2. There is little dispute over the facts of this case. The Claimant who is a citizen of the Philippines born on 3 February 1976 was on 10 February 2011 granted leave to remain in the United Kingdom as a Tier 4 General Student until 30 July 2012. On 26 July 2012 she applied for her leave to remain to be varied on the basis of her marriage to a British citizen. The application was refused on the sole basis that she had not provided the necessary evidence to meet the financial requirement set out in E-LTRP.3.1 of Appendix FM of the Immigration Rules that is a specified gross annual income of at least £18,600.
3. The Claimant appealed against that decision on the basis that she did in fact meet the requirements of the Rules and in the alternative that to require her to leave the United Kingdom was a breach of her rights pursuant to Article 8 of the Human Rights Convention.
4. When the appeal came before Judge Hollingworth the evidence adduced by the appellant indicated that her husband’s income was £29,371.16 comprising income from full-time work as a courier and from a private pension from Saudi Arabian Airlines.
5. The evidence before the judge showed that the income had been generated prior to June 2013 and was confirmed in letters, payslips and bank statements.
6. The judge concluded that on the basis of Raju [2013] EWCA Civ that the appellant could not show that he met the requirements of the Rules as the necessary evidence had not been provided to the respondent at the time of the application [9, 10] he went on to allow the appeal pursuant to Article 8.
7. The respondent sought permission to appeal against the decision on the basis that the judge had failed to give adequate reasons why there would be a disproportionate breach of the appellant’s Article 8 rights.
8. In granting permission to appeal, First-tier Tribunal Judge Gibb stated
“Given the positive findings as to the finances at the date of hearing, however, it is arguable that this rested on a legal error in the understanding application of Raju. This case is arguably narrower than suggested in the respondent’s submission in this case, which was accepted by the judge. It may therefore be that this is not in the category of MM cases where Article 8 is the sole issue. What needs to be considered first is whether the judge erred in law in paragraph 9 of the determination in excluding evidence despite this not being an entry clearance or PBS appeal.”

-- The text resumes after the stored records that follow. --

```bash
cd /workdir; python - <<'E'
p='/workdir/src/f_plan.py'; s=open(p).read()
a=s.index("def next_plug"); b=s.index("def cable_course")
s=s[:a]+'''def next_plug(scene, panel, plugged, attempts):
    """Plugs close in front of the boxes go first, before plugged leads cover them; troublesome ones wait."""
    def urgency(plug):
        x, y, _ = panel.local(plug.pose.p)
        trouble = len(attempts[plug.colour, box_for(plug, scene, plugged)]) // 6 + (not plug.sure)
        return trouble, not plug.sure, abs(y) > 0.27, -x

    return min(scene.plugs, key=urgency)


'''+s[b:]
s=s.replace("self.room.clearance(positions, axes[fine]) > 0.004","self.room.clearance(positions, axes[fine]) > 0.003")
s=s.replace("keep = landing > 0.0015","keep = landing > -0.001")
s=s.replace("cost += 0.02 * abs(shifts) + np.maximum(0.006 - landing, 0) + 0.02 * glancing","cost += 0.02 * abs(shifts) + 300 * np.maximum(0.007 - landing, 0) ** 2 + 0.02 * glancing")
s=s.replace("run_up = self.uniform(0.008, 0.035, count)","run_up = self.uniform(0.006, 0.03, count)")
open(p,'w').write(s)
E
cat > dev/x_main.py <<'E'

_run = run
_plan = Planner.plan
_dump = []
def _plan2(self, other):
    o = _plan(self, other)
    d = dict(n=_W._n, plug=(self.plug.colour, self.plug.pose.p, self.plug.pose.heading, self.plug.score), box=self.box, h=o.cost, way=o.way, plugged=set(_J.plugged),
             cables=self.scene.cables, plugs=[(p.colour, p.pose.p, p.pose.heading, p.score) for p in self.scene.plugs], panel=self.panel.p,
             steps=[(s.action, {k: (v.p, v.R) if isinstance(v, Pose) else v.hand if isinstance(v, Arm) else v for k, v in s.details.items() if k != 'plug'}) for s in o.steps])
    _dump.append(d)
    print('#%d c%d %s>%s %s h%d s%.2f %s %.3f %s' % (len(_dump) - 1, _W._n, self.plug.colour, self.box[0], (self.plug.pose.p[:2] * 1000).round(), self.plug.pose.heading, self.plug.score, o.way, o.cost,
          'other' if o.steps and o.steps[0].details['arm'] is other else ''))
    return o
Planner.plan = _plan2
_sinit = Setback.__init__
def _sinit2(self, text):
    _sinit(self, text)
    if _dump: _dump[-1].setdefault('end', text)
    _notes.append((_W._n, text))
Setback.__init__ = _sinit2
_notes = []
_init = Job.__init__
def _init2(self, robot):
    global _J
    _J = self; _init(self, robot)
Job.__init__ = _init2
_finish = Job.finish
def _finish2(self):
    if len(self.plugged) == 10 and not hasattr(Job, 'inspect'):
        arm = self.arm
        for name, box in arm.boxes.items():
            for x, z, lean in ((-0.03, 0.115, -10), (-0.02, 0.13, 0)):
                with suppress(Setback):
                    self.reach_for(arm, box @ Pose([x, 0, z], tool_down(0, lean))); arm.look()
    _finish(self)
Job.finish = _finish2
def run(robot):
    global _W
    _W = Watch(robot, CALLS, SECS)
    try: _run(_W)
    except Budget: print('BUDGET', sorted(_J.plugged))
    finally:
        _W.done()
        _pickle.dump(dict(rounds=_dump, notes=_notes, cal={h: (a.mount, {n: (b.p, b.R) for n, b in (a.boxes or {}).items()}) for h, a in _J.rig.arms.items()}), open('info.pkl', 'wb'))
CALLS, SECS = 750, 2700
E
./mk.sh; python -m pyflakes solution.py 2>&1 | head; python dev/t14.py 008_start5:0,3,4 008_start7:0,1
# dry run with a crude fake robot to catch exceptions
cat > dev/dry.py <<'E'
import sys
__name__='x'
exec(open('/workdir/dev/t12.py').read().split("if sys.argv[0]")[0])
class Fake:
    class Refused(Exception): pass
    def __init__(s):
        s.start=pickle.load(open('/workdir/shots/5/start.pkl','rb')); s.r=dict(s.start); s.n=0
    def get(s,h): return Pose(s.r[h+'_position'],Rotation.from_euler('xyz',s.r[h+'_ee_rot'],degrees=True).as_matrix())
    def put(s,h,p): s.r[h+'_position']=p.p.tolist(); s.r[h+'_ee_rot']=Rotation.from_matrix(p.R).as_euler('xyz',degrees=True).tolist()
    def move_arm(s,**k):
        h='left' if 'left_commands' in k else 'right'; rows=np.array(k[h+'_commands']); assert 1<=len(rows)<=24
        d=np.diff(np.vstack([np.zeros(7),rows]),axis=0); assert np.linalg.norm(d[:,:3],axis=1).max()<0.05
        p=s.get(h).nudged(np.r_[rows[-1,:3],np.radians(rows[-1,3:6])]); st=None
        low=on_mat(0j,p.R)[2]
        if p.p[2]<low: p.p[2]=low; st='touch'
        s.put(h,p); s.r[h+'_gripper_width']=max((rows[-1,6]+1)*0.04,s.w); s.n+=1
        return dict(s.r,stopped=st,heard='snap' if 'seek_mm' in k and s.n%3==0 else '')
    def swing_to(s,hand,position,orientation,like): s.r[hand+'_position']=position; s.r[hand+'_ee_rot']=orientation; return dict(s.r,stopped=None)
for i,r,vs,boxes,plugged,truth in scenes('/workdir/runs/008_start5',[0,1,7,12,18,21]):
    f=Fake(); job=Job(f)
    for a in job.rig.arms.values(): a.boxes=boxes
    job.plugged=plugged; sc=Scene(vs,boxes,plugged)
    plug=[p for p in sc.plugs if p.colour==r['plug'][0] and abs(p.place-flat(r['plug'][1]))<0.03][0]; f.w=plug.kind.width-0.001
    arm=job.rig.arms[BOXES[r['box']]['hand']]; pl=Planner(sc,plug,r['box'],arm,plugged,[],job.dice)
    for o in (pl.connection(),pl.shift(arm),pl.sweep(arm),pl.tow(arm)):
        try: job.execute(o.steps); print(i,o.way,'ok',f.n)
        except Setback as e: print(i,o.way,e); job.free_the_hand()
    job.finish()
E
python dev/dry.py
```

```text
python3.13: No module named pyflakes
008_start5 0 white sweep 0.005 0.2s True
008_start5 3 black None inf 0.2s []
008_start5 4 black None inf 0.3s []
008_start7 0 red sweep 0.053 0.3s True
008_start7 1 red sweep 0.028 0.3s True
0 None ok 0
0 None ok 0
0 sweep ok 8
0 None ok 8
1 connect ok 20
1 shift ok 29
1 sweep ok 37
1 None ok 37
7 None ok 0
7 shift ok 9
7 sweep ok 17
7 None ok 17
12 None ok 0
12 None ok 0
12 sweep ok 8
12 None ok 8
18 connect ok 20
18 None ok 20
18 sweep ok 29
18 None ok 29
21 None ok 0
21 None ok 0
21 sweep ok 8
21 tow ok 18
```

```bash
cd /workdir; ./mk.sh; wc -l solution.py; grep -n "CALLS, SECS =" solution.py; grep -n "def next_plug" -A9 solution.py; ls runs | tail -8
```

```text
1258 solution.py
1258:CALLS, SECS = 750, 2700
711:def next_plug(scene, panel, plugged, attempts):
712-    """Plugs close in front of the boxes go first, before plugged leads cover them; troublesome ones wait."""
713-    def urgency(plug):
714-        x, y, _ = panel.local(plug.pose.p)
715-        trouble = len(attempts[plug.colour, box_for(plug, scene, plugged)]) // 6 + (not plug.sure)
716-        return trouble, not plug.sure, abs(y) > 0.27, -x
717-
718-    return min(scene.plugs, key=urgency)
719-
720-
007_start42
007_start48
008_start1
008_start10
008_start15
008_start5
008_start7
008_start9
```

9. When the matter came before me, Mr Walker very fairly and candidly accepted that the judge had misapplied the decision in Raju. I accept that that is correct. First, this was not an appeal to which Section 85A of the 2002 Act applies. Second, as Mr Walker conceded, the Immigration Rules in Appendix FM do not require evidence to be submitted prior to a specific date nor is it a requirement of Appendix FM that the relevant gross annual income must be in a period ending on the date of application rather than the date of decision.
10. The judge found that the appellant’s husband’s income was well in excess of the minimum £18,600. It therefore follows that he should have allowed the appeal under the Immigration Rules. The determination was therefore not in accordance with the law in the light of the ground identified in the grant of permission from First-tier Tribunal Judge Gibb.
11. In the circumstances therefore it is unnecessary for me to consider whether the decision of Judge Hollingworth to allow the appeal on human rights grounds was an error of law given that as he ought to have allowed the appeal under the Immigration Rules, that error was not material.
12. In the circumstances, I set aside the determination of Judge Hollingworth and I substitute it by allowing the appeal under the Immigration Rules.
SUMMARY OF DECISIONS
1 The decision of the First-tier Tribunal involved the making of an error of law and I set it aside.
2 I remake the decision by allowing the appeal under the immigration rules.